Letter Shows Murdoch’s News of the World Knew of Hacking Practices

An influential parliamentary committee investigating phone hacking at Rupert Murdoch’s now-defunct tabloid, The News of the World, released a potentially damning four-year-old letter Tuesday claiming that hacking was routine and “widely discussed” at the paper. Thi is a direct contradiction of repeated assertions by the paper’s owners and editors that until recently they were unaware of the breadth of the problem.

Source: Source: Ny Times - Sarah Lyall | Published on August 17, 2011

The letter, from Clive Goodman, a former News of the World royal correspondent who briefly went to jail in 2007 for intercepting voice mail messages of members of the royal household, is important because it challenges the claim by Mr. Murdoch’s News Corporation that until last December it believed that the hacking was limited to one “rogue” reporter — Mr. Goodman — and that it had conclusively investigated the matter. Mr. Goodman sent the letter, including the now-redacted names of others he said knew about the hacking, to the company after he was fired.

The disclosure is a further embarrassment to Prime Minister David Cameron, who has already been ridiculed by his political rivals for his decision to hire a former News of the World editor, Andy Coulson, as his director of communications. Mr. Coulson resigned from the paper during the initial phone hacking imbroglio in 2007 and from his government job in the wake of new evidence early this year. He was arrested last month on suspicion of conspiracy in the phone hacking and of corruption in approving payments to the police for information.

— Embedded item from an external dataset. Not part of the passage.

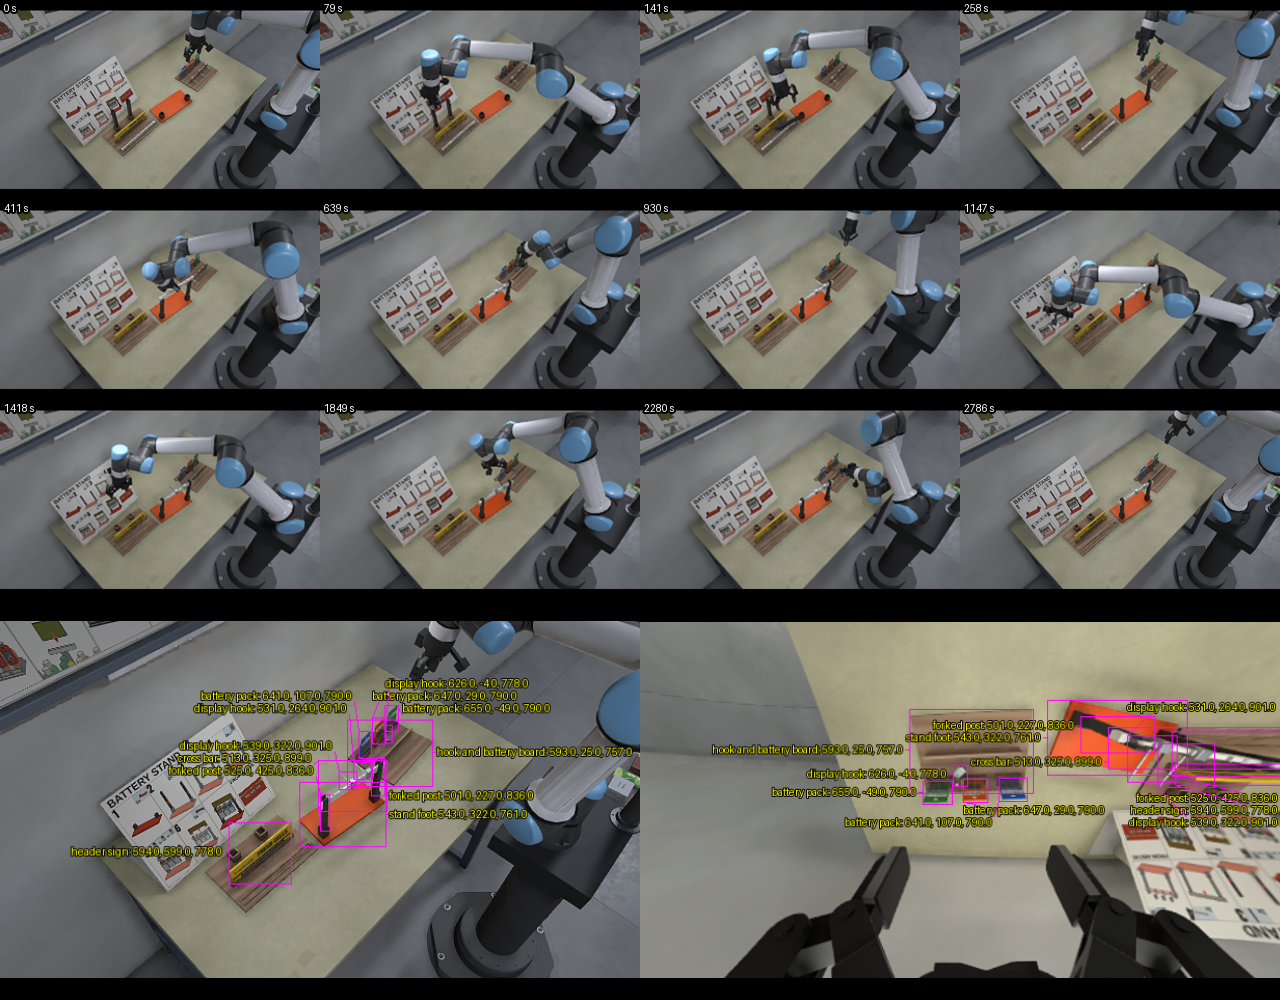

In his letter, Mr. Goodman said that phone hacking was regularly discussed in the paper’s daily news conference “until explicit reference to it was banned by the editor,” presumably meaning Mr. Coulson. Mr. Coulson has always claimed he knew nothing about phone hacking. Mr. Goodman sent the letter containing his accusations to a human resources official at News International and copied it to Les Hinton, then the executive chairman of News International.

Mr. Hinton, a close associate of Mr. Murdoch who went on to become the chairman of Dow Jones after it was bought by the News Corporation, resigned from the company this summer after it became apparent that phone hacking at The News of the World had been endemic during his time at News International. He has always claimed he knew nothing about it. He told Parliament in 2007 that he believed the hacking was limited to Mr. Goodman and a hired investigator.

The scandal has already swept through the upper echelons of Britain’s political, media and law enforcement worlds, resulting in a dozen arrests, the resignations of top officials from the News Corporation and the Metropolitan Police, the withdrawal of the News Corporation’s $12 billion takeover bid for the satellite company BskyB and the summary closing of the 168-year-old News of the World.

None of those arrested in the case have yet been formally charged.

The parliamentary panel, the Commons committee on culture, media and sport, said that in light of Mr. Goodman’s letter and other documents, it would re-call for further questioning at least four former employees of The News of the World. It also said it might re-call Mr. Coulson as well as Rupert Murdoch’s son James, who runs the News Corporation’s European and Asian operations.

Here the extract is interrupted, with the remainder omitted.